Tal singularidade aparece melhor quando o comparamos com os símios superiores dos quais nos diferenciamos em apenas 1,6% de carga genética. Eles possuem também uma vida societária. Mas se orientam pela lógica da dominação e hierarquização. Mas nós nos diferenciamos deles pela da cooperação e pela comensalidade.
Hoje admite-se que tanto a natureza quando a Terra são sujeitos de direitos. São os novos cidadãos com quais devemos conviver amigavelmente. A Terra é uma entidade biogeofísica, Gaia, que articula todos os elementos para continuar viva e produzir toda a biodiversidade. Num momento avançado de sua evolução e complexificação ela começou a sentir, a pensar, a amar e a cuidar.
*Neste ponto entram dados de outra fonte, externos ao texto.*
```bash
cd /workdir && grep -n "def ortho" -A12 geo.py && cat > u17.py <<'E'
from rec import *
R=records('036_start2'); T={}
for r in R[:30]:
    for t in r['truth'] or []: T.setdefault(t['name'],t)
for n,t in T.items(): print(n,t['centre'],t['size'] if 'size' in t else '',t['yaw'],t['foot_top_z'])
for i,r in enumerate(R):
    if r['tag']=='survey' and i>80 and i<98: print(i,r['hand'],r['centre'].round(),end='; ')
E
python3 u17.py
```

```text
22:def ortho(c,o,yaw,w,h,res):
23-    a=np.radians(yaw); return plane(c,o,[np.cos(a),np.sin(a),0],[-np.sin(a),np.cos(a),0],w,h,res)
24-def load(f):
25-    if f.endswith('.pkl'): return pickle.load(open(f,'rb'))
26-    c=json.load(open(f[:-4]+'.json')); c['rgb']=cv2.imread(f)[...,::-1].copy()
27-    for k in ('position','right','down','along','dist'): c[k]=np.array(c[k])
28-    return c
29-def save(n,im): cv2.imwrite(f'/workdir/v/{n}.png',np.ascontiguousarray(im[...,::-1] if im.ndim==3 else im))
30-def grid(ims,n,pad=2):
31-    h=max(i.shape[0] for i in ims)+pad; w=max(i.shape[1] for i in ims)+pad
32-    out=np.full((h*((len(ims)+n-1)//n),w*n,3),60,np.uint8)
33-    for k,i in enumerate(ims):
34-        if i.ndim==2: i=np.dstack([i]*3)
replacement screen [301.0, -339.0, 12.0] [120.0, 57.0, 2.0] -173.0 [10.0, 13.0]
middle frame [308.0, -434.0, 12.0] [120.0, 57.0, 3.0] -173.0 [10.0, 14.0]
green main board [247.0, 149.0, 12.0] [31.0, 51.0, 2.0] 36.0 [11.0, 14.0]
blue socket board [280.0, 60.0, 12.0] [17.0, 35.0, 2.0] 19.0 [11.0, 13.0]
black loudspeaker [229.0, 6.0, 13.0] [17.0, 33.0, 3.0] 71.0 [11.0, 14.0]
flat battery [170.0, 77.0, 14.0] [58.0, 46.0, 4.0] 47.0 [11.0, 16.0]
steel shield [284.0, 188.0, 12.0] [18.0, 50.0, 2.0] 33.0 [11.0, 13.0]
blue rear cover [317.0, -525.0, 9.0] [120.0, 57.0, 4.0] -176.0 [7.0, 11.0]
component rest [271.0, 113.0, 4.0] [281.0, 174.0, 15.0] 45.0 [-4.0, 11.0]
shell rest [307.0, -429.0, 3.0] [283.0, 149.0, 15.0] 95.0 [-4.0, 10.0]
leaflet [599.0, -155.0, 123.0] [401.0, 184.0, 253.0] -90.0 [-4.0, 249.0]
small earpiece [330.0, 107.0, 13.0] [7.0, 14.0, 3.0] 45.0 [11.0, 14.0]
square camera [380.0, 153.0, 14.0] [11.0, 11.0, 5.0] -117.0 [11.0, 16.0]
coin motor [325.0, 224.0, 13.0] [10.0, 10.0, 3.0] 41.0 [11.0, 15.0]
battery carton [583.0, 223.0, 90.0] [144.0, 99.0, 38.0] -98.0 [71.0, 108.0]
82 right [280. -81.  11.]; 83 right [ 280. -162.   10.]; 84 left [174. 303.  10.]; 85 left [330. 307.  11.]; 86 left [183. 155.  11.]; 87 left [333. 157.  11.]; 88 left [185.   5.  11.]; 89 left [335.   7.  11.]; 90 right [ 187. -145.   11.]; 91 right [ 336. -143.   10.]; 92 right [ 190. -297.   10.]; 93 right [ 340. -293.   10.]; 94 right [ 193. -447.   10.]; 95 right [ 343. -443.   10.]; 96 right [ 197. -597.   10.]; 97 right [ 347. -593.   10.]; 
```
Foi então que surgiu o ser humano, homem e mulher que é a Terra pensante e amante.
Se quisermos sobreviver juntos, esta democracia deverá ser uma biocracia, uma sociocracia, uma geocracia e uma, uma cosmocracia, numa palavra, uma democracia ecológico-social ou ecossocialista. O tempo urge. Devemos gerar uma nova consciência e nos preparamos para as mudanças que não tardarão em chegar. É uma utopia? Sim, mas uma utopia necessária se quisermos ainda viver neste planeta.
*Leonardo Boff é ecoteólogo e filósofo. Autor, entre outros livros de Cuidar da Terra-proteger a vida: como evitar o fim do mundo (Record).